I might well have broad republican sympathies but what those gathered in Chester invest in people they barely know seems no more or less ridiculous than investing in former Page 3 models turned disk jockeys, children’s TV presenters turned sex pests, or snooker players turned literary critics… Nor do I have an answer to the old question about wealth disparity, a class system, or wider poverty. To borrow a Trumpism, I do know there are good people on both sides. But also deeply annoying people too.
Such as the guy who had been whistling behind me for half an hour. Incessantly. Uncompromisingly. I’ve glared at him a few times and he glared back. I think he wanted my spot. It was now psychological warfare if it wasn’t already. I find myself staring at the nails of the young woman who has climbed the pillar. They are decorated with stars and a rainbow.

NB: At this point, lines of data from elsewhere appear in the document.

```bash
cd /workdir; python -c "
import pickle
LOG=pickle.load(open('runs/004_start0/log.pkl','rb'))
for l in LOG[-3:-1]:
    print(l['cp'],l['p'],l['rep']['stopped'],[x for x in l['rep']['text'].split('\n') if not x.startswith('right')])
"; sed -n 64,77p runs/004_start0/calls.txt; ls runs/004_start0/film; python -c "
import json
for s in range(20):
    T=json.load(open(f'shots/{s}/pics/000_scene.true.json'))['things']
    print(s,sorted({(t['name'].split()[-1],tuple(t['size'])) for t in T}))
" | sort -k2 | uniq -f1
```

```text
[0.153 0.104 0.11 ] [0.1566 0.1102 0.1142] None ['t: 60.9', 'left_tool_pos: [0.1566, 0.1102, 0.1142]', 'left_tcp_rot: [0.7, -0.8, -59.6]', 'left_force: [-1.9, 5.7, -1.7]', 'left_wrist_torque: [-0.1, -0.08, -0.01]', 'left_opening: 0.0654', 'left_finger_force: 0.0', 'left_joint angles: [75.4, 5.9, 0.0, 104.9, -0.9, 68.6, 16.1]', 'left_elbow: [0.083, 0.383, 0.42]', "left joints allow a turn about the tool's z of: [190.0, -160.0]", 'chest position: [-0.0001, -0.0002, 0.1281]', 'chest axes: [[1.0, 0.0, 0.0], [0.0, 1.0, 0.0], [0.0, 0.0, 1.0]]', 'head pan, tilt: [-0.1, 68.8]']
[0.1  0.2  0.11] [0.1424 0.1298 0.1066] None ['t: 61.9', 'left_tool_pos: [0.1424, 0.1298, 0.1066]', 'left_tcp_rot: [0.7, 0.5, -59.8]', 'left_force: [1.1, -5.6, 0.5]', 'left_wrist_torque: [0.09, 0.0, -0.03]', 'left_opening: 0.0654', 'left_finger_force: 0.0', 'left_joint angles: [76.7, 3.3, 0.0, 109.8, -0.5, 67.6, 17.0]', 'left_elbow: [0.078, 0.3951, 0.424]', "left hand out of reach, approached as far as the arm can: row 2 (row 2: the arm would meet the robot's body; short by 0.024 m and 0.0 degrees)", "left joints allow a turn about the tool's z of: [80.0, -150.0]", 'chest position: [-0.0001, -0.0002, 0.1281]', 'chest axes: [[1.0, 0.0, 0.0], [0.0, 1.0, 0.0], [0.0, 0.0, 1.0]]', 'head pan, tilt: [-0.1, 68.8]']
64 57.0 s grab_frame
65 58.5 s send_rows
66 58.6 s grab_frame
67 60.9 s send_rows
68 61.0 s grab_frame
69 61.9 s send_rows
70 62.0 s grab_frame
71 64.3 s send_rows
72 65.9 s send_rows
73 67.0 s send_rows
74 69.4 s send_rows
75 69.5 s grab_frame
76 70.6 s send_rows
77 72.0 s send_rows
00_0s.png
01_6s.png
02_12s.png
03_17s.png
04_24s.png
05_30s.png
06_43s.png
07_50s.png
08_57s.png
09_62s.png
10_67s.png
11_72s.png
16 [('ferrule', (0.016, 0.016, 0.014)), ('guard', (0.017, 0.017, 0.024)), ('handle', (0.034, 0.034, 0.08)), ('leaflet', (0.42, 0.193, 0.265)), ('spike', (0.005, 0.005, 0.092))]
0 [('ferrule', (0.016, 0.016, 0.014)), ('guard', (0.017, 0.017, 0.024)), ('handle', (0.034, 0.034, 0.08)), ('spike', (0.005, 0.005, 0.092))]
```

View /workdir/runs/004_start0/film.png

The newlyweds emerge from the church and more photos are taken. Later I discovered that a Just Stop Oil protestor had attempted to spray something orange on the bride and groom, and on Prince William too, which again felt self-defeating given his environmental work, as well as the abjugation of some notional decency. Protest is fine – vital to a properly free democracy, I think – but… Well, not on a person’s wedding day.
The couple managed to get away and drove right past me, offering me (and just me) a final wave. Then it was Prince William’s time to depart. He again looked embarrassed to be getting all the attention and pauses outside the blacked-out van and Wills – first name terms, now – also waved in my direction.
By the time I walk back down to the East Gate, the queue for free ice cream is twice as long as earlier. Another queue, even longer, snakes its way towards a second ice cream concession. Based on ice cream consumption on that one Friday, a British Revolution won’t be coming any time soon, even if I didn’t get my free ice cream from the Duke of Westminster. And maybe that was only right.